If Norm had gone, he would be entered here. His fate would be plain for her to see—his fate and hers, inscribed in this Dome day Book of thermoplastic tape. She would learn that her marriage had been doomed three hundred years before she contracted it. She would find that her husband’s name had been inscribed centuries ago on a roster of fugitives from this century. Why had that roster not been a matter of public record all this time? Because, she knew, it would lie like a dead hand across the souls of those who had hopped, would hop, must hop. What would it be like to grow up under the shadow of the knowledge that you were destined to leap from your own era?

“You see?” Quellen said triumphantly. “He isn’t on the list.”

“Does that mean he didn’t hop?”

“I’d say so.”

“But how can you be sure that all the hoppers are really listed?” Helaine demanded. “What if a lot of them slipped through?”

“It’s possible.”

“And the names,” she went on. “If Norm gave a different name when he got to the past, he wouldn’t be on your list either. Right?”

Quellen looked glum. “There’s always the possibility that he adopted a pseudonym,” he admitted.

“You’re hedging, Joe. You can’t be sure he didn’t hop. Even with the list.”

“So what do you want me to do, Helaine?”

She took a deep breath. “You could arrest Lanoy before he sends Norm back in time.”

“I’ve got to find Lanoy,” Quellen observed. “And then I’ve got to have some proof that he’s involved. So far there isn’t even any circumstantial evidence, just a lot of conclusion-jumping on your part.”

“Then arrest Norm.”

“What?”

“Find him guilty of something and lock him up. Give him a year or two of corrective therapy. That’ll keep him out of circulation until the hopper crisis is over. Call it protective custody.”

“Helaine, I can’t use the law as a private plaything for members of my family!”

“He’s my husband, Joe. I want to keep him. If he goes back in time, I’ve lost him for ever.” Helaine stood up. She swayed, and had to grip Quellen’s desk. How could she make him understand that she stood at the edge of an abyss? To hop was effectively the same as to die. She was fighting to keep her husband. And there sat her brother in the cloak of his righteousness, doing nothing while precious seconds ticked away.

“I’ll do what I can,” Quellen promised. “I’ll look into this Lanoy. If you’d like to send Norm here, I’ll talk to him and try to find out what’s on his mind. Yes. Perhaps that’s best.

Get him to come to see me.”

“If he’s planning to hop,” said Helaine, “he’s not likely to tell you about it. He won’t come within five miles of this building.”

“Why don’t you tell him that I want to talk to him about a job opportunity? He’s been complaining that I haven’t been doing anything for him, yes? All right. He’ll come to me, thinking that I’ve got an opening for him. And I’ll pump him about hopping. Subtly. If he knows anything, I’ll get it out of him. We’ll smash the hopper ring and there’ll be no danger of his taking off. How does that sound, Helaine?”

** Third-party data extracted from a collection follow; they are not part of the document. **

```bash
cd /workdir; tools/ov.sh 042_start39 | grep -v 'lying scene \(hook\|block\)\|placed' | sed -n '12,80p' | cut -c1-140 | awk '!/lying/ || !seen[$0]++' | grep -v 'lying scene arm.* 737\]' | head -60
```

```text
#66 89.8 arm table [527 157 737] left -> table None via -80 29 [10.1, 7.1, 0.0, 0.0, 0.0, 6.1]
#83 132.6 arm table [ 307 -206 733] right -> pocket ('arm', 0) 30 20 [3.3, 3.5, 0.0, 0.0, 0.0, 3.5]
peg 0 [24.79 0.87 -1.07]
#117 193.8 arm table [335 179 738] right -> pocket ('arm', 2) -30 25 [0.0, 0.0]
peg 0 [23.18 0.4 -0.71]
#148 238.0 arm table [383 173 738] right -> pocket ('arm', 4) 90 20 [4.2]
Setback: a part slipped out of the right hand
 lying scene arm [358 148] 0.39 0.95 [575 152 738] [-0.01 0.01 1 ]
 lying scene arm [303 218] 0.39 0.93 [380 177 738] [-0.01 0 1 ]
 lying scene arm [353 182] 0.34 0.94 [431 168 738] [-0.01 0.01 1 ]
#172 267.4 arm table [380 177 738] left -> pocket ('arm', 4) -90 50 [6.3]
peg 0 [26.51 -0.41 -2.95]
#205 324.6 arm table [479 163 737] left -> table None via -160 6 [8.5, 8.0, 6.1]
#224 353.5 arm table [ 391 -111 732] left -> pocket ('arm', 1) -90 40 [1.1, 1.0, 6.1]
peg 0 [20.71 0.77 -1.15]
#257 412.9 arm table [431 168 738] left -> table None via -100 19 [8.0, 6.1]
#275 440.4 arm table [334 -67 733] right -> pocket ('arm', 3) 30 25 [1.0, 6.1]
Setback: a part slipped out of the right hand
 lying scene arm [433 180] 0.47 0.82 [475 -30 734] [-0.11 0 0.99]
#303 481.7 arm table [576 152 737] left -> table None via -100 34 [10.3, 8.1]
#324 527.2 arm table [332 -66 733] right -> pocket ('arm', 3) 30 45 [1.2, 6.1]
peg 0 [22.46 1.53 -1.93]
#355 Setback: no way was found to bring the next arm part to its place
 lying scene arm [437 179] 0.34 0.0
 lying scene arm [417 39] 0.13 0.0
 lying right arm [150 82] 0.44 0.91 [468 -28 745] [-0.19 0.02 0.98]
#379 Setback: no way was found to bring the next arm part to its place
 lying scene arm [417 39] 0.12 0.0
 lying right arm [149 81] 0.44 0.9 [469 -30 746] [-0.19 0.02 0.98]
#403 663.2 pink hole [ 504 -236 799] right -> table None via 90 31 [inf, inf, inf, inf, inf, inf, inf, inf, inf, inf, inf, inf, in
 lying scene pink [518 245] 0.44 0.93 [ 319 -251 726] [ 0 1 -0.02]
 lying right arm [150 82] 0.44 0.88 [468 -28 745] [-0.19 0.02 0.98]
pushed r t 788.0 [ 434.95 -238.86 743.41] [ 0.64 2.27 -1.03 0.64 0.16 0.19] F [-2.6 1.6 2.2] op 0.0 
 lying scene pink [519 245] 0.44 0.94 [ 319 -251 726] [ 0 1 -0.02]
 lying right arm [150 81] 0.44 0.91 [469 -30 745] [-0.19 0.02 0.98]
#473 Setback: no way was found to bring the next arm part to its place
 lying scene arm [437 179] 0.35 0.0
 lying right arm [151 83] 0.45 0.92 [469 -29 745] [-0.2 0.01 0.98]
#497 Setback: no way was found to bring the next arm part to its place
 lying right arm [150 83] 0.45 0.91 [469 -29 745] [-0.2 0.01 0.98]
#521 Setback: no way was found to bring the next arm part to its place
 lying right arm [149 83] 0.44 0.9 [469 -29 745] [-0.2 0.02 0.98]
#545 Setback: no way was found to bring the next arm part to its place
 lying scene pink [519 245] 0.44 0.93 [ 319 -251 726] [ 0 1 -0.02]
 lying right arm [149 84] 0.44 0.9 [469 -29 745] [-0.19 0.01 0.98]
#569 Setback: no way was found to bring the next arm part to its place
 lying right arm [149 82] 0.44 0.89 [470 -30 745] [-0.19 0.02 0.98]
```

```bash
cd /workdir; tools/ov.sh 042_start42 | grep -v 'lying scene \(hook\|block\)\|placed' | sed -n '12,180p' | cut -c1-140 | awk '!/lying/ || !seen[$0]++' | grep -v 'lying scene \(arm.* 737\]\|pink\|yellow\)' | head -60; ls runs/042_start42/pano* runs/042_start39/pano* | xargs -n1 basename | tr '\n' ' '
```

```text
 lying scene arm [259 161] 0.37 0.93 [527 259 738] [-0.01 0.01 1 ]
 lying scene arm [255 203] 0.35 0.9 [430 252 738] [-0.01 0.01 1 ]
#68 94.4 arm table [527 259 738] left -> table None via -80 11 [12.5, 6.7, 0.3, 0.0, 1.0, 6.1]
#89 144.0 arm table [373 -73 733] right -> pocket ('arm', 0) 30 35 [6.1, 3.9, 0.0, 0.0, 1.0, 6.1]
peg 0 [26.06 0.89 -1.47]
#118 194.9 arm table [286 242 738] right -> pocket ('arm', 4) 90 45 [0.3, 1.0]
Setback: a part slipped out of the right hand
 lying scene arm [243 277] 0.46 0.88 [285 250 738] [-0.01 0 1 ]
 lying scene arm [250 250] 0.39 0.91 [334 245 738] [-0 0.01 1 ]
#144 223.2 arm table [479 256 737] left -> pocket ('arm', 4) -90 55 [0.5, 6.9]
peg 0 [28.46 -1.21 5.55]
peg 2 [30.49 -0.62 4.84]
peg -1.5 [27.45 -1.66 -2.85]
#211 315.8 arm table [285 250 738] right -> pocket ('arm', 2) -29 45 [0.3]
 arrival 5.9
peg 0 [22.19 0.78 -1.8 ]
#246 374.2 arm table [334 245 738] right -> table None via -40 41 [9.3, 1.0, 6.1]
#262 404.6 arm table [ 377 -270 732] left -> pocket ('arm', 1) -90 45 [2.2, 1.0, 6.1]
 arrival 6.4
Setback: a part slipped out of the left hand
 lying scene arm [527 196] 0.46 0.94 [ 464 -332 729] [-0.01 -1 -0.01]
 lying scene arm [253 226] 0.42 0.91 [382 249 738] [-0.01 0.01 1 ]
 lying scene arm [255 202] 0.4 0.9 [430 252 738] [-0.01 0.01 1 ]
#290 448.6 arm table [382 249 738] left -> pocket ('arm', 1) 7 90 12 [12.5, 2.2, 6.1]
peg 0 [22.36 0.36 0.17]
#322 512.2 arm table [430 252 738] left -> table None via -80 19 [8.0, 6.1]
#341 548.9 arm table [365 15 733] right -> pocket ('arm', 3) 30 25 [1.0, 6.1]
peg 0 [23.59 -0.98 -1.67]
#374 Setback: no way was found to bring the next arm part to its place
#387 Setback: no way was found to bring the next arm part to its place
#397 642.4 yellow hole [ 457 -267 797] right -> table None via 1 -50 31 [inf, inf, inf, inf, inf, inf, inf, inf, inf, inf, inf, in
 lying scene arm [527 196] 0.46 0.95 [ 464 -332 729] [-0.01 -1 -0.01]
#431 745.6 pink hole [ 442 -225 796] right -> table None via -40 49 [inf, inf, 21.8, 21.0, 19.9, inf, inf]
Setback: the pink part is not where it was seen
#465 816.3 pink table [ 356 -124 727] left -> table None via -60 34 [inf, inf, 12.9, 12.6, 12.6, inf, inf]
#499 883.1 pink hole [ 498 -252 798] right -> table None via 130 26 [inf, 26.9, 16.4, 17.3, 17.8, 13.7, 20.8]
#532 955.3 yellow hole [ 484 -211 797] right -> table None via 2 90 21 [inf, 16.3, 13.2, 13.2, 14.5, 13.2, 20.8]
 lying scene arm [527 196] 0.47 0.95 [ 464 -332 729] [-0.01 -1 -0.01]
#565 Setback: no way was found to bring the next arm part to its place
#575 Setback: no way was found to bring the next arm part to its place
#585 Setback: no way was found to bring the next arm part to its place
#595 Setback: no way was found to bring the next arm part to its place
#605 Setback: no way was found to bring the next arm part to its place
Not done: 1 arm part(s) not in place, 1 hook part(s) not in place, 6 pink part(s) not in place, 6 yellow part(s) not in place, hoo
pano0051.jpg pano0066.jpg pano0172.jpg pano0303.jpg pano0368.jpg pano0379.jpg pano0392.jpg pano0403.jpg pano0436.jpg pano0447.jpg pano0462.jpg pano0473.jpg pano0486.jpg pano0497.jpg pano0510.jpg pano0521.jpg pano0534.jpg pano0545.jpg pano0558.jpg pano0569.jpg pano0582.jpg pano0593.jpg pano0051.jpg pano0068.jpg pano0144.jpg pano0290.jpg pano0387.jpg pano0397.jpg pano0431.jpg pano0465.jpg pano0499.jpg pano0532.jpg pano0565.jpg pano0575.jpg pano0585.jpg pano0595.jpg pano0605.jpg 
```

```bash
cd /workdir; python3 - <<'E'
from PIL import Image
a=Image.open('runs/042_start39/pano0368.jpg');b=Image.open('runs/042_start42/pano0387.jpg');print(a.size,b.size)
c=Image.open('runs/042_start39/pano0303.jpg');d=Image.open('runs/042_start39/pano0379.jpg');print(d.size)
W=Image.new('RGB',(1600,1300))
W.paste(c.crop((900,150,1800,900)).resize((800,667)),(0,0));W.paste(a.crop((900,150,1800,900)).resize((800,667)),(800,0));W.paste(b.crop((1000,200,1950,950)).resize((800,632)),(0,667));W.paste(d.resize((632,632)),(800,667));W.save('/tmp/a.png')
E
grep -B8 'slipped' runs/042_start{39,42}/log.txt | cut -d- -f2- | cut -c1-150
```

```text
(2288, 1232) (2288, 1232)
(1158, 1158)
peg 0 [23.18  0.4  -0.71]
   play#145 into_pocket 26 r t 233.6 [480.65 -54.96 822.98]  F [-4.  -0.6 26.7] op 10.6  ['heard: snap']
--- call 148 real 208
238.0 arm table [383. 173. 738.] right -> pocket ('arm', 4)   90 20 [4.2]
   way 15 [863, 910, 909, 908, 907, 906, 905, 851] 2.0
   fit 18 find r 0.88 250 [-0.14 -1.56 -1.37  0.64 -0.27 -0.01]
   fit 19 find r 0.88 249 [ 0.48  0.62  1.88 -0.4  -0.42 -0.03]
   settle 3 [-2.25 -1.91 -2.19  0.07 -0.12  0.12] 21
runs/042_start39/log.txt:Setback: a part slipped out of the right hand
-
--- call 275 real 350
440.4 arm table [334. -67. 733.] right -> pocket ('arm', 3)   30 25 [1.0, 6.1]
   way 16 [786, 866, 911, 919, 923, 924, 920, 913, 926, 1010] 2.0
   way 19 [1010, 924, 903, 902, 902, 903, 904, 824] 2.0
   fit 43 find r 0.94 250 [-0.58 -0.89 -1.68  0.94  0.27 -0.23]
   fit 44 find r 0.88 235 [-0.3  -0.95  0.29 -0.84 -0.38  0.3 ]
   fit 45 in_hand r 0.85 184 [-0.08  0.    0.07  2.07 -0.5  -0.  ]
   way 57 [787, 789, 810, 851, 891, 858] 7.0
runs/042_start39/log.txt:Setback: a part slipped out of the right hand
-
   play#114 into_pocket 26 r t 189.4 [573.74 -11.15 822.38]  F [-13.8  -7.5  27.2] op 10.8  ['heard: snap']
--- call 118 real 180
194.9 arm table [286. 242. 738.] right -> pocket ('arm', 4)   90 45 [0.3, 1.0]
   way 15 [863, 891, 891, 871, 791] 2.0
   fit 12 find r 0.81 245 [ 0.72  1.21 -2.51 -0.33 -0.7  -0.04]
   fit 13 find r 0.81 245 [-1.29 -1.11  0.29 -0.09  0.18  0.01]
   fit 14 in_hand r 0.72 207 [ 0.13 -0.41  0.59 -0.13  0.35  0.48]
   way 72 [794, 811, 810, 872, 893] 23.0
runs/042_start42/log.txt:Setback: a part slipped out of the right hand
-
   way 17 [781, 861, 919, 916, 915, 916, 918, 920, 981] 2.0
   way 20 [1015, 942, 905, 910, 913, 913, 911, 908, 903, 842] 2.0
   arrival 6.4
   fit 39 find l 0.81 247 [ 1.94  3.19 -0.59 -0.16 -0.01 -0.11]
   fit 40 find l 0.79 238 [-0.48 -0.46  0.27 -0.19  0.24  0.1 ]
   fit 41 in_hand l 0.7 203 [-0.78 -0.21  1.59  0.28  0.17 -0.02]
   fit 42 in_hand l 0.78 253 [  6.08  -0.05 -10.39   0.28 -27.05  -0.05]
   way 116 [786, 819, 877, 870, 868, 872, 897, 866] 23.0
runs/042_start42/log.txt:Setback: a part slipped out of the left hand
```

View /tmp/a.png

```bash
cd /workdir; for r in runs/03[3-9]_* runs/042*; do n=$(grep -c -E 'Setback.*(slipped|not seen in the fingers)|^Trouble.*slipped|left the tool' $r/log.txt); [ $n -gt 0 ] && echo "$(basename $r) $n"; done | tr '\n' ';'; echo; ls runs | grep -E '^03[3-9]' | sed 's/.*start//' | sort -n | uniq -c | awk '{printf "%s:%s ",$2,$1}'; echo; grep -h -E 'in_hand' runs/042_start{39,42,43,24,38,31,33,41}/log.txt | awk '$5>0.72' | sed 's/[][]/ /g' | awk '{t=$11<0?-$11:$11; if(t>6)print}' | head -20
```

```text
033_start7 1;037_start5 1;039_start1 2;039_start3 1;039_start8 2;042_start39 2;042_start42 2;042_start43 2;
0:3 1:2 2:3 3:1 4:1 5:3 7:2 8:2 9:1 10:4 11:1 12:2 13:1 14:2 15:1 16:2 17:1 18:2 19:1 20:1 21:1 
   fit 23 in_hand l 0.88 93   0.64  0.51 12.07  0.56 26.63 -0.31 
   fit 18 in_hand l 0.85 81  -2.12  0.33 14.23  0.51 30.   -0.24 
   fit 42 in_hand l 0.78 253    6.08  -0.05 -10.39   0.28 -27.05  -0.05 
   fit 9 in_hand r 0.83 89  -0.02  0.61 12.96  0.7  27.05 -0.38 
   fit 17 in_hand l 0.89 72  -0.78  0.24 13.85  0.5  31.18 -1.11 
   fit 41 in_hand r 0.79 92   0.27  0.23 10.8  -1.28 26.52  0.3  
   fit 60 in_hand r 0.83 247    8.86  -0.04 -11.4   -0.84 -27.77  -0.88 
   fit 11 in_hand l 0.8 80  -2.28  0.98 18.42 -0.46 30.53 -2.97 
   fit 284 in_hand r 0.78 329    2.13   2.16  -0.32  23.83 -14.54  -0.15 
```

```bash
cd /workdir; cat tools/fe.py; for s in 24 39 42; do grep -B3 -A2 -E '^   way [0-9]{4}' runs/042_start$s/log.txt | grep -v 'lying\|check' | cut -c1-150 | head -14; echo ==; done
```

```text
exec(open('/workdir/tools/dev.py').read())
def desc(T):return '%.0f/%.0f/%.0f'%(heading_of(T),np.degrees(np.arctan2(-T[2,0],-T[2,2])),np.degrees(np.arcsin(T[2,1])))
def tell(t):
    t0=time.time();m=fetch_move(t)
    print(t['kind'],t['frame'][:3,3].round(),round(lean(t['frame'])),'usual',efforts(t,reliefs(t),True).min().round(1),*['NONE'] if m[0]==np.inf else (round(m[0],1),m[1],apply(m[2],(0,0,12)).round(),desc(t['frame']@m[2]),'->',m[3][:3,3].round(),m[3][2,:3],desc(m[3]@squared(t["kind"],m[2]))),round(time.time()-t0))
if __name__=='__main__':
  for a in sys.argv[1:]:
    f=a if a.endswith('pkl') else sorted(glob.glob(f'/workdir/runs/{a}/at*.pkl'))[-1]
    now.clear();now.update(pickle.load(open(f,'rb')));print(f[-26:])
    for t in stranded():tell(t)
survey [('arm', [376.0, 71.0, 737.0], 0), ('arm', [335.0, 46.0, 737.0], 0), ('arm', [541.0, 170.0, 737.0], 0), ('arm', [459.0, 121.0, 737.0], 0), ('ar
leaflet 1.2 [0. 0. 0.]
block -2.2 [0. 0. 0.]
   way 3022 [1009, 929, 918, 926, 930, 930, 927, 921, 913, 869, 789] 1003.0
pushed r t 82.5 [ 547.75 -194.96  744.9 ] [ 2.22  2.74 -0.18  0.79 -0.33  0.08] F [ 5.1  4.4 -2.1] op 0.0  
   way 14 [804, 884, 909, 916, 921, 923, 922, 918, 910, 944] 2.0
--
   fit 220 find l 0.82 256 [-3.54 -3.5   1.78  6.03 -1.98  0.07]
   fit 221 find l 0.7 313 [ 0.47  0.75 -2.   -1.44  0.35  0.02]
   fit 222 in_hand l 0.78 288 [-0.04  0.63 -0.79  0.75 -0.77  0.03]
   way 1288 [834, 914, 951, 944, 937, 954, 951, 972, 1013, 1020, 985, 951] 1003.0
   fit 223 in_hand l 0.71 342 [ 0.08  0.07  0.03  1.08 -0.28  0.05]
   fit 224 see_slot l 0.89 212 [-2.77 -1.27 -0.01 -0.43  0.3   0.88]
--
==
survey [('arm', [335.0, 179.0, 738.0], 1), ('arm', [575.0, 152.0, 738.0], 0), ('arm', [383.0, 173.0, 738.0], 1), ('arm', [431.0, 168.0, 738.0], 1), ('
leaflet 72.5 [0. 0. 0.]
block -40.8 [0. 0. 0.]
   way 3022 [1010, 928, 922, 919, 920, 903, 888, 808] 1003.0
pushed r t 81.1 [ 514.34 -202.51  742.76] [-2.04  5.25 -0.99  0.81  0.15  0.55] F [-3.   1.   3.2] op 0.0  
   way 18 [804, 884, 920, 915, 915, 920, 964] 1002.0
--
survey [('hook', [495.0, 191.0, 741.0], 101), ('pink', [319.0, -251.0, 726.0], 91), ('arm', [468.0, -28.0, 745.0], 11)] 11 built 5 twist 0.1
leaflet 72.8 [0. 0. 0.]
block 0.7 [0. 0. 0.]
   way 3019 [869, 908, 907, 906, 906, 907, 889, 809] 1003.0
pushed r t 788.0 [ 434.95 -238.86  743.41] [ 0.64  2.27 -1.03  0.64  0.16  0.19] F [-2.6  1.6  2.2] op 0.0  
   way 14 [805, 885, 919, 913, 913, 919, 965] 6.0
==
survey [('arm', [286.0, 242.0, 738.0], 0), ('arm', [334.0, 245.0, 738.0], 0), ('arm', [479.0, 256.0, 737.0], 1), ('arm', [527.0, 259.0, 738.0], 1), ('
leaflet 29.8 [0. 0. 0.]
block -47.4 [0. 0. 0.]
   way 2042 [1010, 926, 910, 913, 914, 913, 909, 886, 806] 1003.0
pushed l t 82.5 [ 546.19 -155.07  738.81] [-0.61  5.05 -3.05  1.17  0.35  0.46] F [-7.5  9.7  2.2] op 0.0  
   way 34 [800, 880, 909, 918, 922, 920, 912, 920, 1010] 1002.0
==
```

“Encouraging. I’ll talk to him. I’ll send him to you. If he hasn’t already taken off.”

She moved towards the door. Her brother smiled once again. Helaine winced. She was fearful that Norm had already vanished irretrievably, while she sat here talking. She had to get back to him in a hurry. Until this crisis was over, she knew she must keep close watch.

“Remember me to Judith,” Helaine said, and went out.